En Occidente, la novela y el ensayo nacieron a la par de un nuevo tipo de lector: el hombre ordinario al que habría que hablar como a un igual. La manera en que ambos géneros se han desarrollado hasta nuestros días obliga a preguntarnos sobre sus tensiones, su presente y su futuro.
1.
Comienzo del siglo XXI. Un día de septiembre. Me encuentro entre amigos en Grecia, cerca de Atenas.
Nuestra amistad y nuestro diálogo se fundan desde muchos años sobre algunos puntos en común:
1) Una obra de arte novelesca no necesita especialistas para ser leída y comprendida.
2) La tarea del hombre que lee es intentar captar el valor de la obra, intentar definir qué ha aportado de nuevo e insustituible y afirmar qué aspectos de la existencia ha desvelado.

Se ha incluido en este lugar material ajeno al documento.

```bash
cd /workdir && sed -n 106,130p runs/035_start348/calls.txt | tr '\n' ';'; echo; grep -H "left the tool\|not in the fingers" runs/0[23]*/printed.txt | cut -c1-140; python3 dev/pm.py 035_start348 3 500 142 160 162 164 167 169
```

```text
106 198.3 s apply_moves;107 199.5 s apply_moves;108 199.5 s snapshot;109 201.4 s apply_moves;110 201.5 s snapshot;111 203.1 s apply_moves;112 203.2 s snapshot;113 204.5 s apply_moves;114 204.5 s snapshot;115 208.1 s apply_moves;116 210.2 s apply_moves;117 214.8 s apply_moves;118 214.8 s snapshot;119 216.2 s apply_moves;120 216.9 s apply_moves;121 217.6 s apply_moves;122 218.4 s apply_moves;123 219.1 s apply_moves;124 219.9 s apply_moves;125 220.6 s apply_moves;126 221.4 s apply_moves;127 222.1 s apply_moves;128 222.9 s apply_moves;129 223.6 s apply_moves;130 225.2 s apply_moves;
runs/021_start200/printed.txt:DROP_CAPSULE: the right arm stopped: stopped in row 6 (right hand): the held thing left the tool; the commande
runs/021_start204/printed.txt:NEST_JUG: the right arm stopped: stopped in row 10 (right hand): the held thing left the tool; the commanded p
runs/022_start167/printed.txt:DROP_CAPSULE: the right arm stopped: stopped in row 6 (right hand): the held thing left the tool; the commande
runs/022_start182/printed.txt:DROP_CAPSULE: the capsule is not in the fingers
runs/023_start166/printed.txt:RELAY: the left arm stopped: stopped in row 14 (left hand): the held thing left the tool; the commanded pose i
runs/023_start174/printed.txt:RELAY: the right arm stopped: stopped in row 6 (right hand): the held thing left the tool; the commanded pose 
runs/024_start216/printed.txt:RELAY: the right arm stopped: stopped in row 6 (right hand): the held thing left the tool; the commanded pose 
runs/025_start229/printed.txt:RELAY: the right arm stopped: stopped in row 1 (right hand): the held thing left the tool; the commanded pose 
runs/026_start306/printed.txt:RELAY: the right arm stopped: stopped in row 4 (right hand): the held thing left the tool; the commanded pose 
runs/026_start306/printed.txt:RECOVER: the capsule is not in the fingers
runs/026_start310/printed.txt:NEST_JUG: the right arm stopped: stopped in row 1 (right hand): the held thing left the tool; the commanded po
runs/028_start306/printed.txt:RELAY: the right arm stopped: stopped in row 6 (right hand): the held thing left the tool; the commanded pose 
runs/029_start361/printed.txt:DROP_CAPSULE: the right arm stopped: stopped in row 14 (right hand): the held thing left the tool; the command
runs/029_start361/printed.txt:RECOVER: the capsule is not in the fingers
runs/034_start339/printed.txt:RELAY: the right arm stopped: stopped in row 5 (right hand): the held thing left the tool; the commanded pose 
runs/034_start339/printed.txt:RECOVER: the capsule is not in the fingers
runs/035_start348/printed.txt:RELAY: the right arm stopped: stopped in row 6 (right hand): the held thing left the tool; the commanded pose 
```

3) Los descubrimientos contenidos en una novela son, en cuanto descubrimientos, imprevisibles. Por lo tanto no existe un verdadero método; el pensamiento crítico es ensayístico, no metódico, aunque requiera un conocimiento y una competencia muy elevadas y, sobre todo, una honestidad que sin duda puede faltarle al artista.
4) En tanto no metódica, la crítica de una obra puede equivocarse. Y de hecho se equivoca muchas veces. Esto es, al fin y al cabo, lo que la diferencia de la ciencia, donde cada nuevo descubrimiento borra los anteriores.
5) El desafío del crítico es totalmente personal. Cada vez que entra en el juego tiene que aceptar el riesgo. Sin embargo, si su reflexión es auténtica, incluso cuando se equivoca es capaz de generar otras reflexiones y de dar vida a ese horizonte de pensamiento que es indispensable para la historia de cada arte.
6) El público, formado por individuos presos en la red de sus ocupaciones, no es capaz de producir un verdadero juicio estético. Si la revolución tecnológica que estamos viviendo es el comienzo de una nueva época, el problema de la creación y de la jerarquía de valores, como en el pasado, sigue siendo actual. Sin la crítica las obras corren el riesgo de quedarse sin nombre, de no entrar en la historia de su arte, ya que una obra solo entra en su historia si sus innovaciones y sus descubrimientos son reconocidos como valores. Hagámonos esta sencilla pregunta: ¿podríamos reconocer el valor de las obras de Tolstói, Kafka o Rabelais sin las lecturas críticas que las han acompañado? Y más aún: sin este reconocimiento, ¿seríamos capaces de trazar una historia del arte de la novela?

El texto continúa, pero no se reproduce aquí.